Authors

  1. Simpson, Kathleen Rice PhD, RNC, FAAN

Article Content

Hospitals and healthcare systems are under pressure to adopt standardized evidence-based care practices known to minimize risks of complications for medical-surgical patients or they will face significant reductions in reimbursement from third party payers. Can this type of scrutiny and financial disincentive process soon be expected for perinatal care? Consider what has happened recently in the medical-surgical specialty. As of October 1, 2008, the Centers for Medicare and Medicaid Services (CMS) are no longer paying for treatment to correct an adverse event for 12 specific hospital-acquired conditions (HACs) that it deems could have been reasonably prevented with the implementation of accepted evidence-based practices (CMS, 2008).
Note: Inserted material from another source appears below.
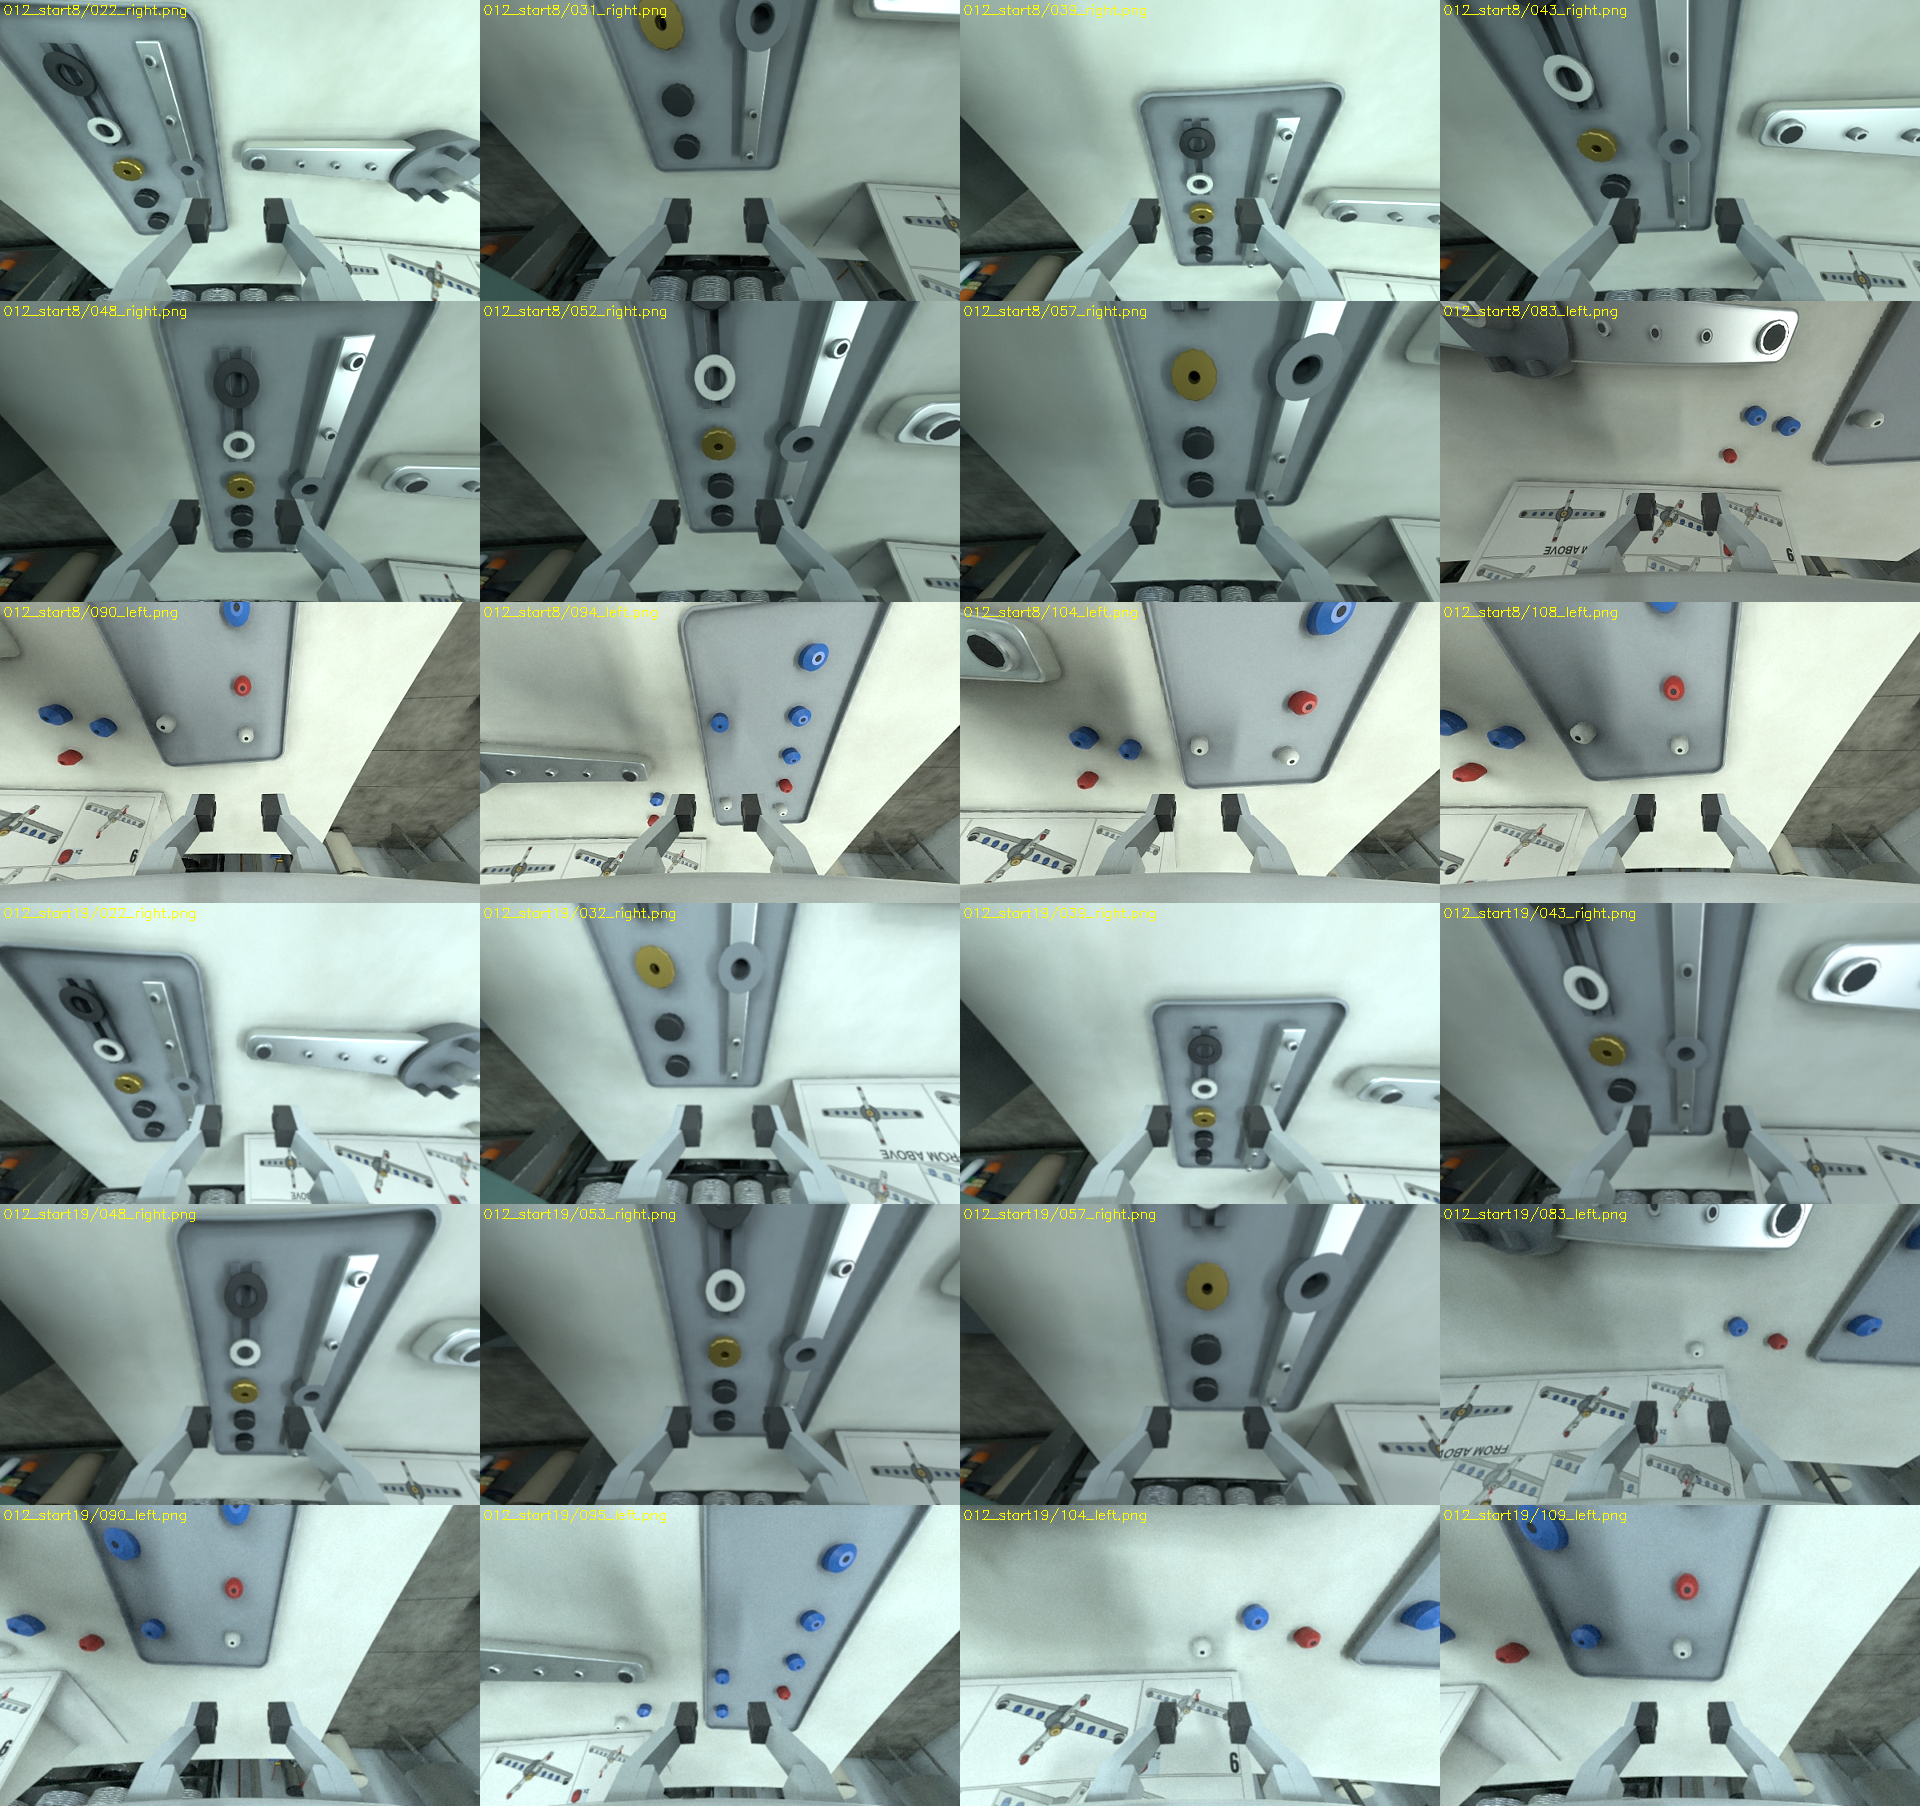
Further HACs that will fall under these rules are being considered for implementation this year. When CMS promulgates rules for hospital reimbursement, they are often adopted by private healthcare insurance companies. Included in the CMS list are three Never Events (serious, preventable errors that should never happen) such as operating on the wrong patient or wrong body part and leaving a surgical object inside the patient. A list of never events specific to perinatal care has been proposed (Simpson, 2006) and many of these perinatal never events may be subject to CMS financial disincentives in the future, especially considering that Medicaid is the payer for over 43% of births in the United States (National Governors Association, 2008).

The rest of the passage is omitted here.